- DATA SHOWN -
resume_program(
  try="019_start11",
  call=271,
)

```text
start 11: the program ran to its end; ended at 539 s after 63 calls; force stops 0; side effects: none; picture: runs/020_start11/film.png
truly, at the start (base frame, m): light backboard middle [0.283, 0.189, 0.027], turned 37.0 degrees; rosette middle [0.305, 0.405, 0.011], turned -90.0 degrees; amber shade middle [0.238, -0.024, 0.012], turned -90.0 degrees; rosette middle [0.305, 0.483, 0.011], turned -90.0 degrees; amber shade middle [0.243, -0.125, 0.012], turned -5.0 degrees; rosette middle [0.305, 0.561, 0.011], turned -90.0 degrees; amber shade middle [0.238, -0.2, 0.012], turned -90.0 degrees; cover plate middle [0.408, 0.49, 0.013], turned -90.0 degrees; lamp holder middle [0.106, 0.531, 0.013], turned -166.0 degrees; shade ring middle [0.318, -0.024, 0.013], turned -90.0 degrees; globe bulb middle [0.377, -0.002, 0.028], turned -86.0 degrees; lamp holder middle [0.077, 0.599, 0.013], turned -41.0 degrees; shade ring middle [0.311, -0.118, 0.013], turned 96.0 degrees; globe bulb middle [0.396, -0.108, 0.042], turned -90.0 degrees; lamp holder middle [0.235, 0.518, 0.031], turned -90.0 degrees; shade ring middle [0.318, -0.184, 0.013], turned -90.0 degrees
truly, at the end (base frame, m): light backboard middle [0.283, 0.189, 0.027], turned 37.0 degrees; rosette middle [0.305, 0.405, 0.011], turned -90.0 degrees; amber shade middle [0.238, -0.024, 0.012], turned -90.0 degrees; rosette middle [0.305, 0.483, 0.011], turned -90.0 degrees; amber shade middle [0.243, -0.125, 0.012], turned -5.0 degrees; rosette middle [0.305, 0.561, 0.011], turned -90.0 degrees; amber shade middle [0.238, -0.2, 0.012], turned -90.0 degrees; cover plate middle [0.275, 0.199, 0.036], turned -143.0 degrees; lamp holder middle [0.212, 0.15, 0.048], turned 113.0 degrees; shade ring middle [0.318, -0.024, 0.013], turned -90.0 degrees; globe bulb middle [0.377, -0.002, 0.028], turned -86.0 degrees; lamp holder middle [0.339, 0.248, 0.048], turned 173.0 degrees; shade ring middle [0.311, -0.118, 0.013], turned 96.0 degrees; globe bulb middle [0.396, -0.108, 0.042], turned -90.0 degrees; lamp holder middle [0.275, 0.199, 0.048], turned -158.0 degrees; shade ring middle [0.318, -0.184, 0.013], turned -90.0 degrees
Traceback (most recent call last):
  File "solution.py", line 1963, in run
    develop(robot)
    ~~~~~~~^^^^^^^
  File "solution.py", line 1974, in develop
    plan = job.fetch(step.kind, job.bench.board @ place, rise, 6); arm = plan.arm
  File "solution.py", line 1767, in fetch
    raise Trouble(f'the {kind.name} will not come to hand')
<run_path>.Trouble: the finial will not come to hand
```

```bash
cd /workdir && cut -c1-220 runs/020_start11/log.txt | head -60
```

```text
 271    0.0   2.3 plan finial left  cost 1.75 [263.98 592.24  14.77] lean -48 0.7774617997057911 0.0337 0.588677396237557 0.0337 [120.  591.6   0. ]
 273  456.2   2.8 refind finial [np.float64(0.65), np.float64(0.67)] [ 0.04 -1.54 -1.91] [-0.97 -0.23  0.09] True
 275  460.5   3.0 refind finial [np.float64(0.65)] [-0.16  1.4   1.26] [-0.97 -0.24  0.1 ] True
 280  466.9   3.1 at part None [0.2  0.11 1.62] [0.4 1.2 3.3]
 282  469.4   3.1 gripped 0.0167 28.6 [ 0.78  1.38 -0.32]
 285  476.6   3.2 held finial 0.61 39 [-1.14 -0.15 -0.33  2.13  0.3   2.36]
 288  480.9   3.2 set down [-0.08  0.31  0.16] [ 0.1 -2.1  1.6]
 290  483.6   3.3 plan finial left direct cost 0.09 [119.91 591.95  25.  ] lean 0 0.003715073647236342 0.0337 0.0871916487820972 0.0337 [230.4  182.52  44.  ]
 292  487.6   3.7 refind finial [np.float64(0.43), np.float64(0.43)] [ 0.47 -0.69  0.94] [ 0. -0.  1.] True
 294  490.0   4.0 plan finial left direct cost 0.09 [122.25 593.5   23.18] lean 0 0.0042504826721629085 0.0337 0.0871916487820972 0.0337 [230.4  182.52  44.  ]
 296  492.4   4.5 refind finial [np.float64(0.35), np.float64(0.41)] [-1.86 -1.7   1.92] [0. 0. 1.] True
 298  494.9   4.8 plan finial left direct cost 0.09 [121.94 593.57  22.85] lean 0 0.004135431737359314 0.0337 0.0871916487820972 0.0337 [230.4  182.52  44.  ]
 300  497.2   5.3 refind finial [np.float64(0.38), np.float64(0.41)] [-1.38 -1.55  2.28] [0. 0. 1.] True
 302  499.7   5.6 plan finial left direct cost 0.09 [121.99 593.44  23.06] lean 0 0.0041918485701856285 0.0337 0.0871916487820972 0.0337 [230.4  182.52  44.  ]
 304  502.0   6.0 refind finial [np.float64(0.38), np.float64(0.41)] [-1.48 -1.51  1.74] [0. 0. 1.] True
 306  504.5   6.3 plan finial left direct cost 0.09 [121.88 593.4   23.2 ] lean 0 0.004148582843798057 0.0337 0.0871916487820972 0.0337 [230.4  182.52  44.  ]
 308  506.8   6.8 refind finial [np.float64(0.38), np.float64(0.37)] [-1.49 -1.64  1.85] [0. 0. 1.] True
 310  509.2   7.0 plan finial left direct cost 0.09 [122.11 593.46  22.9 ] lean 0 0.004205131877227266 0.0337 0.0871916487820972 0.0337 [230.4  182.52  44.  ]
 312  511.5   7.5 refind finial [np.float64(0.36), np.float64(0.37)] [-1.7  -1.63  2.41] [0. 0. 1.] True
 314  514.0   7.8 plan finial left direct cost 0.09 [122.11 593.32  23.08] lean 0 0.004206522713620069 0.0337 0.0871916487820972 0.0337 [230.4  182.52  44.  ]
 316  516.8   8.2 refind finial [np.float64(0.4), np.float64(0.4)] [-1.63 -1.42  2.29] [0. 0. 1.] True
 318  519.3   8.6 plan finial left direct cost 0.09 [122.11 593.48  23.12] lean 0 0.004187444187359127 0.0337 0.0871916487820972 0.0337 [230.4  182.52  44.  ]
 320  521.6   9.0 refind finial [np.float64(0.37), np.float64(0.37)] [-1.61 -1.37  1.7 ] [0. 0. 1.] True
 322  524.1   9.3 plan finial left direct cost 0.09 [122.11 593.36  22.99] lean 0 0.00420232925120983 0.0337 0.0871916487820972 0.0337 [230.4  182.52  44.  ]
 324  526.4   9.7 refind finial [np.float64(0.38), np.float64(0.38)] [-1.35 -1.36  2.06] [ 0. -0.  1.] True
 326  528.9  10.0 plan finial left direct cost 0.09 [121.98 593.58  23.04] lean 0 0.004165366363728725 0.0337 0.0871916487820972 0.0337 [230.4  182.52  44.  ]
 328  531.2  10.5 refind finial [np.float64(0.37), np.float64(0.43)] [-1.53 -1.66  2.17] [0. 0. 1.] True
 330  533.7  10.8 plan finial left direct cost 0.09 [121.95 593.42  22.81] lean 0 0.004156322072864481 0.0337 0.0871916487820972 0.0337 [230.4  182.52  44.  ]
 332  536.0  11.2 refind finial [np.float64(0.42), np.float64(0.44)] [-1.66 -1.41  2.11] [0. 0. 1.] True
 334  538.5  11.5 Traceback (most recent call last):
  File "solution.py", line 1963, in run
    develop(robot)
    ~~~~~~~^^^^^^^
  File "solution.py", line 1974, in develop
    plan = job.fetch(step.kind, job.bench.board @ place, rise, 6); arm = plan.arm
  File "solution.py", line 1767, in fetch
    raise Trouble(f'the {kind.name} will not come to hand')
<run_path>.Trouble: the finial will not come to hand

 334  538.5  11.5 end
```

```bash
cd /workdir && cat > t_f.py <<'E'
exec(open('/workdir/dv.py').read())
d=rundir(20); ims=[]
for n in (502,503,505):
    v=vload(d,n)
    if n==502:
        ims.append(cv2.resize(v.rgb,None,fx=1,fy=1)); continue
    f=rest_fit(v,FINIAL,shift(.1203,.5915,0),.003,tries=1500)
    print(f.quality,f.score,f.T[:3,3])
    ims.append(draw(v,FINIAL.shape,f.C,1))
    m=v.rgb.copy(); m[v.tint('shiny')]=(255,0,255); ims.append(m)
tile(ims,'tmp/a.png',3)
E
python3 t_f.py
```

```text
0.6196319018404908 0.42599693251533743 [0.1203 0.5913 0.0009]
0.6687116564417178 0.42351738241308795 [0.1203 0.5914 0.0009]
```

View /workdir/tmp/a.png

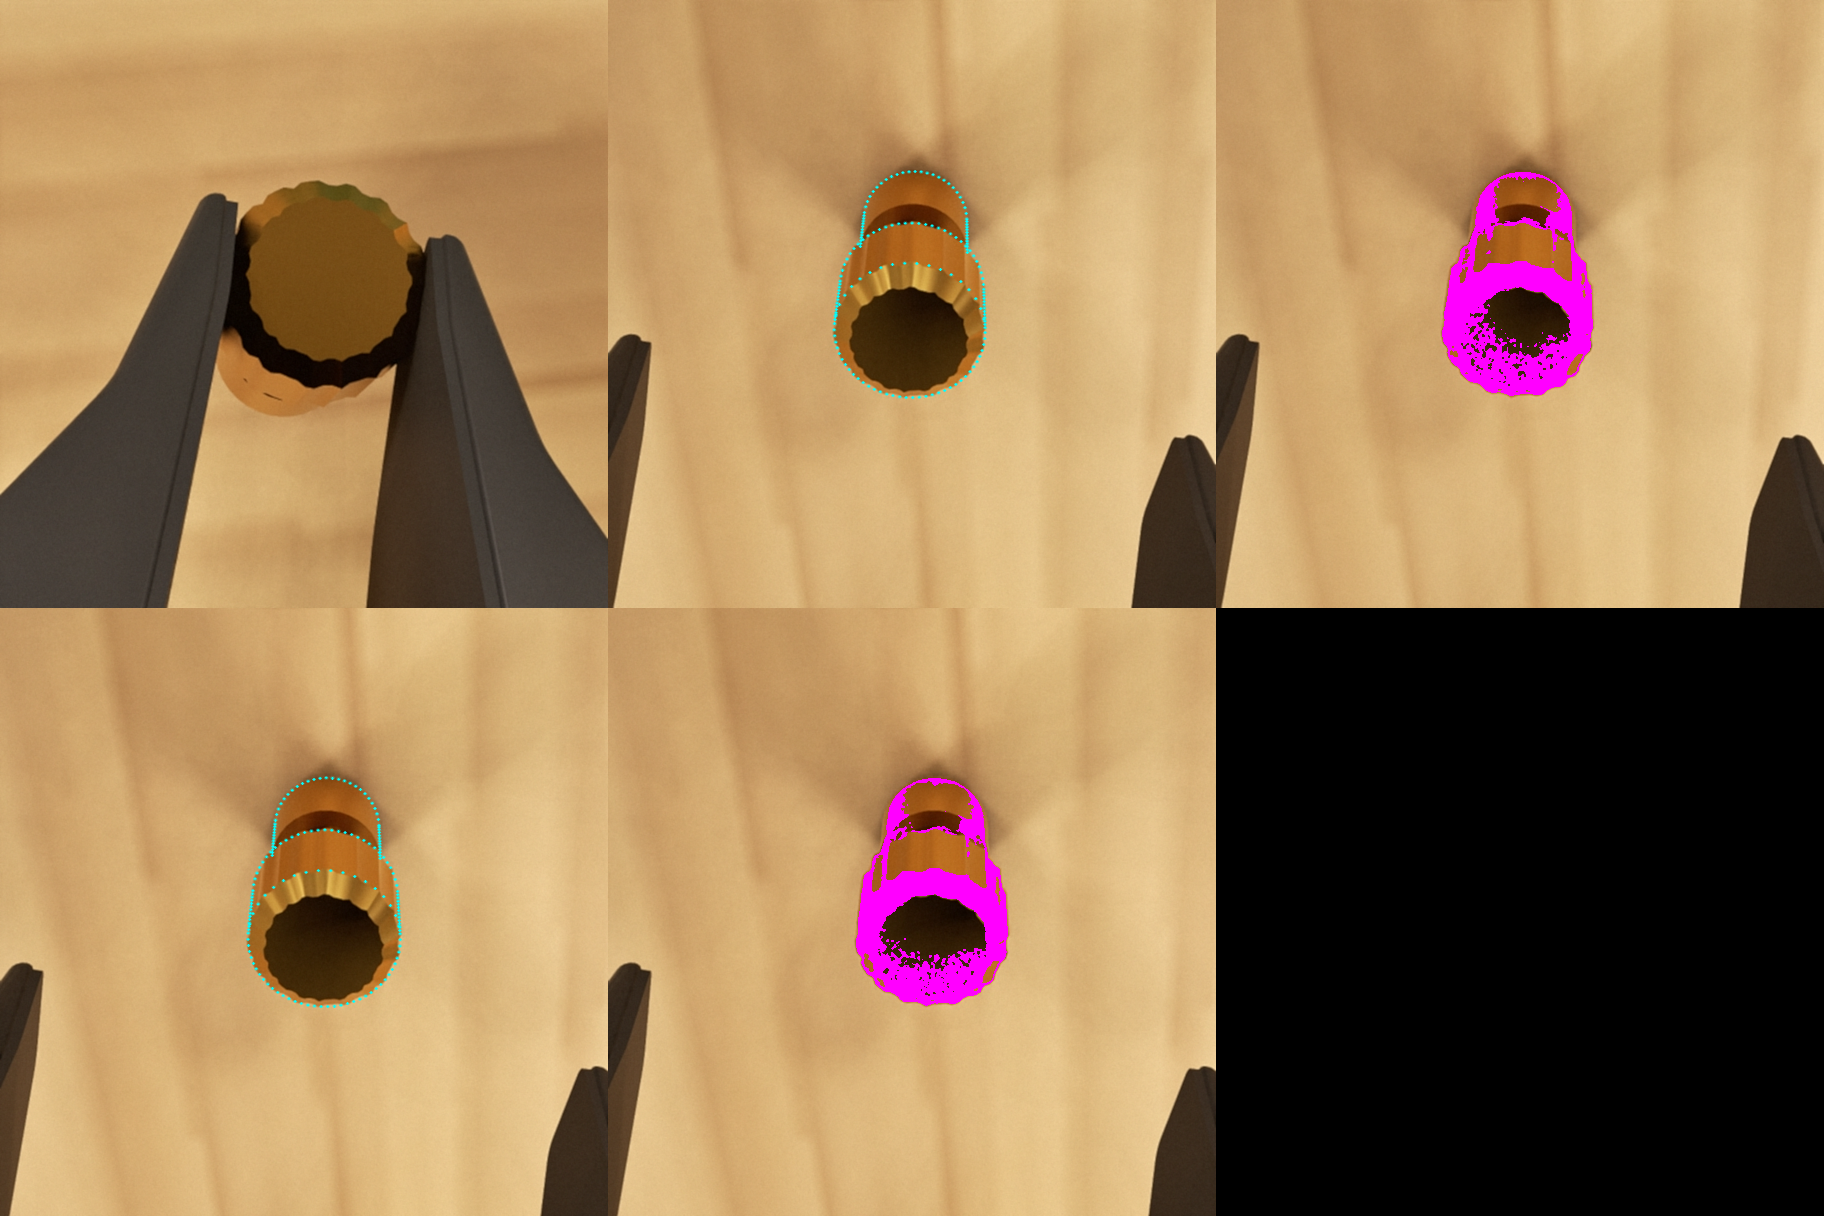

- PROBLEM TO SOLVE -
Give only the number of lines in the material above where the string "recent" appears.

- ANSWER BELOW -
2